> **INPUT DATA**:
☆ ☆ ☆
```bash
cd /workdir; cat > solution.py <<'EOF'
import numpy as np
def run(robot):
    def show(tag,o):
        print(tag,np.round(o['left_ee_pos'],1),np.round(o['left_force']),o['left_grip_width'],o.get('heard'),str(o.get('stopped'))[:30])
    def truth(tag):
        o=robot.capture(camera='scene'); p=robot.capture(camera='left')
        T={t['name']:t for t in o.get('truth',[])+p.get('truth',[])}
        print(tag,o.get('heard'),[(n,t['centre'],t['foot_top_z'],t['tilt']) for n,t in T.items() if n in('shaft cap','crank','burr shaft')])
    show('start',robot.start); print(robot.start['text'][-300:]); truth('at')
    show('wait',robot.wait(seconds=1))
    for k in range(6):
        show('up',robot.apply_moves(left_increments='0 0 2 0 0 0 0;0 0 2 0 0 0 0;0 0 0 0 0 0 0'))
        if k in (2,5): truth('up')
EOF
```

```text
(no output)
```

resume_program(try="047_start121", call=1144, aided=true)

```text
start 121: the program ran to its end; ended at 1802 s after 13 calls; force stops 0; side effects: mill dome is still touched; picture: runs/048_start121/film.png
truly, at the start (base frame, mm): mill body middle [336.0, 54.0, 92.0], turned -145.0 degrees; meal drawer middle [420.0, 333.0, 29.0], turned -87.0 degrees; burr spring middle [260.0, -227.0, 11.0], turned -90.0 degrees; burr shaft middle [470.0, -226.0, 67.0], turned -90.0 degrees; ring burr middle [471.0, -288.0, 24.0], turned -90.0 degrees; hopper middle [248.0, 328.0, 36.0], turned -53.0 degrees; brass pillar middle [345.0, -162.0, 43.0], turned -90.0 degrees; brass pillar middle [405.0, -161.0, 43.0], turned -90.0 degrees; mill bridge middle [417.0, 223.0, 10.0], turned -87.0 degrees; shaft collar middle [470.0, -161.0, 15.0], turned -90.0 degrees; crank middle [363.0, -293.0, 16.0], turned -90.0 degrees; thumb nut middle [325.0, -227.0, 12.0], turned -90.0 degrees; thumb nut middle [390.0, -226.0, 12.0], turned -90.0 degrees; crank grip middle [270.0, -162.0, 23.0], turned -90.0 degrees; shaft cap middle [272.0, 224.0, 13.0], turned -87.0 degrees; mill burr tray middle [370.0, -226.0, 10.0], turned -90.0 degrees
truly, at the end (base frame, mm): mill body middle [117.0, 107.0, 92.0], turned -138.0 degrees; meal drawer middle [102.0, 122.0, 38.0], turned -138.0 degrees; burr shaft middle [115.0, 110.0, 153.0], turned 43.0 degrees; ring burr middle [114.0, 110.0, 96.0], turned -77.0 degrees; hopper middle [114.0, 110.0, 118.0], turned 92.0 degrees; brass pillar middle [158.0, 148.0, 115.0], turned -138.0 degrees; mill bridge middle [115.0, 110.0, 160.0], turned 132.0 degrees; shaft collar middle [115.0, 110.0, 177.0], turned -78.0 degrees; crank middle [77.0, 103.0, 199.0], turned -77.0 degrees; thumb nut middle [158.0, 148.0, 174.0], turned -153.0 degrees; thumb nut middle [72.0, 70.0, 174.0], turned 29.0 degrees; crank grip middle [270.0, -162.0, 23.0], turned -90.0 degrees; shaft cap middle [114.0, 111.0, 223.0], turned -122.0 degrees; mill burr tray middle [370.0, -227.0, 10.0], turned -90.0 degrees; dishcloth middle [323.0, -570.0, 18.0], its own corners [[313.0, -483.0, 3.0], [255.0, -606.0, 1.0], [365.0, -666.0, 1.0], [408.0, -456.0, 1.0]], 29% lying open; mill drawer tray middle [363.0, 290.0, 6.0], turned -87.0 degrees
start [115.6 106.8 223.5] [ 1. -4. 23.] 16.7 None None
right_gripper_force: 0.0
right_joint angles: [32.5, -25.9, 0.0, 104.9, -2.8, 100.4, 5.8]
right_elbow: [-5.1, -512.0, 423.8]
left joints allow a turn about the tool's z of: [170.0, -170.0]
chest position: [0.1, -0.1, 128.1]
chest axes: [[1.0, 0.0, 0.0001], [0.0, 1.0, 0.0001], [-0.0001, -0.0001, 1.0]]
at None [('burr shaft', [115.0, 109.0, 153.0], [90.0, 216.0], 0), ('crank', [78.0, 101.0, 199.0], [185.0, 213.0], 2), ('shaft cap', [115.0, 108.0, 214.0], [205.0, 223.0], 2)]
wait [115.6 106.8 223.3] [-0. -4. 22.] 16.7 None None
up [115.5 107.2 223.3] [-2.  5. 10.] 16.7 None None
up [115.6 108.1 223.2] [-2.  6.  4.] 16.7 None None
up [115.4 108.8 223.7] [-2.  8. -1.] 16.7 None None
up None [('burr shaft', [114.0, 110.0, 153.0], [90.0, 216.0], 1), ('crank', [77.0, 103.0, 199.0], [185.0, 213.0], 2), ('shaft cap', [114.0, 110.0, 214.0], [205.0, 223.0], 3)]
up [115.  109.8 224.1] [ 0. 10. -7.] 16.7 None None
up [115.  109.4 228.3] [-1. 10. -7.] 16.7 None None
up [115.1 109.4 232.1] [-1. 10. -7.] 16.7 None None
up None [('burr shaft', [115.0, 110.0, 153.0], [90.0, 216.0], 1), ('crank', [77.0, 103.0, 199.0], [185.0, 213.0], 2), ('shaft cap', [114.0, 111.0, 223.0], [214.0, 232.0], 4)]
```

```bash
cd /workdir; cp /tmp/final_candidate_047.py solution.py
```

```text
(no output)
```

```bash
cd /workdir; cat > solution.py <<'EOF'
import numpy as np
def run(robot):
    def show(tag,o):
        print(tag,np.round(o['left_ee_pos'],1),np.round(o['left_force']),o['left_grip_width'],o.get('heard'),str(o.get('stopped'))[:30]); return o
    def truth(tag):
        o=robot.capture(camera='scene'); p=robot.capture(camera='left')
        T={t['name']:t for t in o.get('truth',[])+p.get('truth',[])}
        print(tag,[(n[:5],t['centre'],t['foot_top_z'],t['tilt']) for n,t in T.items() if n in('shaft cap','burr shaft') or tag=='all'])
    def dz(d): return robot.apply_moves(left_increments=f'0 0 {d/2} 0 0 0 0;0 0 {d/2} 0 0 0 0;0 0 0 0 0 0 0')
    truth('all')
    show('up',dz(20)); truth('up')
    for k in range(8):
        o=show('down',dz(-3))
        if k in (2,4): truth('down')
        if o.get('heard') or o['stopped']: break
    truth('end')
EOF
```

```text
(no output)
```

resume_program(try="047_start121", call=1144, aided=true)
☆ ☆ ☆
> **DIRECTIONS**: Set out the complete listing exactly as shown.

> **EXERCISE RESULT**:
```bash
cd /workdir; cat > solution.py <<'EOF'
import numpy as np
def run(robot):
    def show(tag,o):
        print(tag,np.round(o['left_ee_pos'],1),np.round(o['left_force']),o['left_grip_width'],o.get('heard'),str(o.get('stopped'))[:30])
    def truth(tag):
        o=robot.capture(camera='scene'); p=robot.capture(camera='left')
        T={t['name']:t for t in o.get('truth',[])+p.get('truth',[])}
        print(tag,o.get('heard'),[(n,t['centre'],t['foot_top_z'],t['tilt']) for n,t in T.items() if n in('shaft cap','crank','burr shaft')])
    show('start',robot.start); print(robot.start['text'][-300:]); truth('at')
    show('wait',robot.wait(seconds=1))
    for k in range(6):
        show('up',robot.apply_moves(left_increments='0 0 2 0 0 0 0;0 0 2 0 0 0 0;0 0 0 0 0 0 0'))
        if k in (2,5): truth('up')
EOF
```

```text
(no output)
```

resume_program(try="047_start121", call=1144, aided=true)

```text
start 121: the program ran to its end; ended at 1802 s after 13 calls; force stops 0; side effects: mill dome is still touched; picture: runs/048_start121/film.png
truly, at the start (base frame, mm): mill body middle [336.0, 54.0, 92.0], turned -145.0 degrees; meal drawer middle [420.0, 333.0, 29.0], turned -87.0 degrees; burr spring middle [260.0, -227.0, 11.0], turned -90.0 degrees; burr shaft middle [470.0, -226.0, 67.0], turned -90.0 degrees; ring burr middle [471.0, -288.0, 24.0], turned -90.0 degrees; hopper middle [248.0, 328.0, 36.0], turned -53.0 degrees; brass pillar middle [345.0, -162.0, 43.0], turned -90.0 degrees; brass pillar middle [405.0, -161.0, 43.0], turned -90.0 degrees; mill bridge middle [417.0, 223.0, 10.0], turned -87.0 degrees; shaft collar middle [470.0, -161.0, 15.0], turned -90.0 degrees; crank middle [363.0, -293.0, 16.0], turned -90.0 degrees; thumb nut middle [325.0, -227.0, 12.0], turned -90.0 degrees; thumb nut middle [390.0, -226.0, 12.0], turned -90.0 degrees; crank grip middle [270.0, -162.0, 23.0], turned -90.0 degrees; shaft cap middle [272.0, 224.0, 13.0], turned -87.0 degrees; mill burr tray middle [370.0, -226.0, 10.0], turned -90.0 degrees
truly, at the end (base frame, mm): mill body middle [117.0, 107.0, 92.0], turned -138.0 degrees; meal drawer middle [102.0, 122.0, 38.0], turned -138.0 degrees; burr shaft middle [115.0, 110.0, 153.0], turned 43.0 degrees; ring burr middle [114.0, 110.0, 96.0], turned -77.0 degrees; hopper middle [114.0, 110.0, 118.0], turned 92.0 degrees; brass pillar middle [158.0, 148.0, 115.0], turned -138.0 degrees; mill bridge middle [115.0, 110.0, 160.0], turned 132.0 degrees; shaft collar middle [115.0, 110.0, 177.0], turned -78.0 degrees; crank middle [77.0, 103.0, 199.0], turned -77.0 degrees; thumb nut middle [158.0, 148.0, 174.0], turned -153.0 degrees; thumb nut middle [72.0, 70.0, 174.0], turned 29.0 degrees; crank grip middle [270.0, -162.0, 23.0], turned -90.0 degrees; shaft cap middle [114.0, 111.0, 223.0], turned -122.0 degrees; mill burr tray middle [370.0, -227.0, 10.0], turned -90.0 degrees; dishcloth middle [323.0, -570.0, 18.0], its own corners [[313.0, -483.0, 3.0], [255.0, -606.0, 1.0], [365.0, -666.0, 1.0], [408.0, -456.0, 1.0]], 29% lying open; mill drawer tray middle [363.0, 290.0, 6.0], turned -87.0 degrees
start [115.6 106.8 223.5] [ 1. -4. 23.] 16.7 None None
right_gripper_force: 0.0
right_joint angles: [32.5, -25.9, 0.0, 104.9, -2.8, 100.4, 5.8]
right_elbow: [-5.1, -512.0, 423.8]
left joints allow a turn about the tool's z of: [170.0, -170.0]
chest position: [0.1, -0.1, 128.1]
chest axes: [[1.0, 0.0, 0.0001], [0.0, 1.0, 0.0001], [-0.0001, -0.0001, 1.0]]
at None [('burr shaft', [115.0, 109.0, 153.0], [90.0, 216.0], 0), ('crank', [78.0, 101.0, 199.0], [185.0, 213.0], 2), ('shaft cap', [115.0, 108.0, 214.0], [205.0, 223.0], 2)]
wait [115.6 106.8 223.3] [-0. -4. 22.] 16.7 None None
up [115.5 107.2 223.3] [-2.  5. 10.] 16.7 None None
up [115.6 108.1 223.2] [-2.  6.  4.] 16.7 None None
up [115.4 108.8 223.7] [-2.  8. -1.] 16.7 None None
up None [('burr shaft', [114.0, 110.0, 153.0], [90.0, 216.0], 1), ('crank', [77.0, 103.0, 199.0], [185.0, 213.0], 2), ('shaft cap', [114.0, 110.0, 214.0], [205.0, 223.0], 3)]
up [115.  109.8 224.1] [ 0. 10. -7.] 16.7 None None
up [115.  109.4 228.3] [-1. 10. -7.] 16.7 None None
up [115.1 109.4 232.1] [-1. 10. -7.] 16.7 None None
up None [('burr shaft', [115.0, 110.0, 153.0], [90.0, 216.0], 1), ('crank', [77.0, 103.0, 199.0], [185.0, 213.0], 2), ('shaft cap', [114.0, 111.0, 223.0], [214.0, 232.0], 4)]
```

```bash
cd /workdir; cp /tmp/final_candidate_047.py solution.py
```

```text
(no output)
```

```bash
cd /workdir; cat > solution.py <<'EOF'
import numpy as np
def run(robot):
    def show(tag,o):
        print(tag,np.round(o['left_ee_pos'],1),np.round(o['left_force']),o['left_grip_width'],o.get('heard'),str(o.get('stopped'))[:30]); return o
    def truth(tag):
        o=robot.capture(camera='scene'); p=robot.capture(camera='left')
        T={t['name']:t for t in o.get('truth',[])+p.get('truth',[])}
        print(tag,[(n[:5],t['centre'],t['foot_top_z'],t['tilt']) for n,t in T.items() if n in('shaft cap','burr shaft') or tag=='all'])
    def dz(d): return robot.apply_moves(left_increments=f'0 0 {d/2} 0 0 0 0;0 0 {d/2} 0 0 0 0;0 0 0 0 0 0 0')
    truth('all')
    show('up',dz(20)); truth('up')
    for k in range(8):
        o=show('down',dz(-3))
        if k in (2,4): truth('down')
        if o.get('heard') or o['stopped']: break
    truth('end')
EOF
```

```text
(no output)
```

resume_program(try="047_start121", call=1144, aided=true)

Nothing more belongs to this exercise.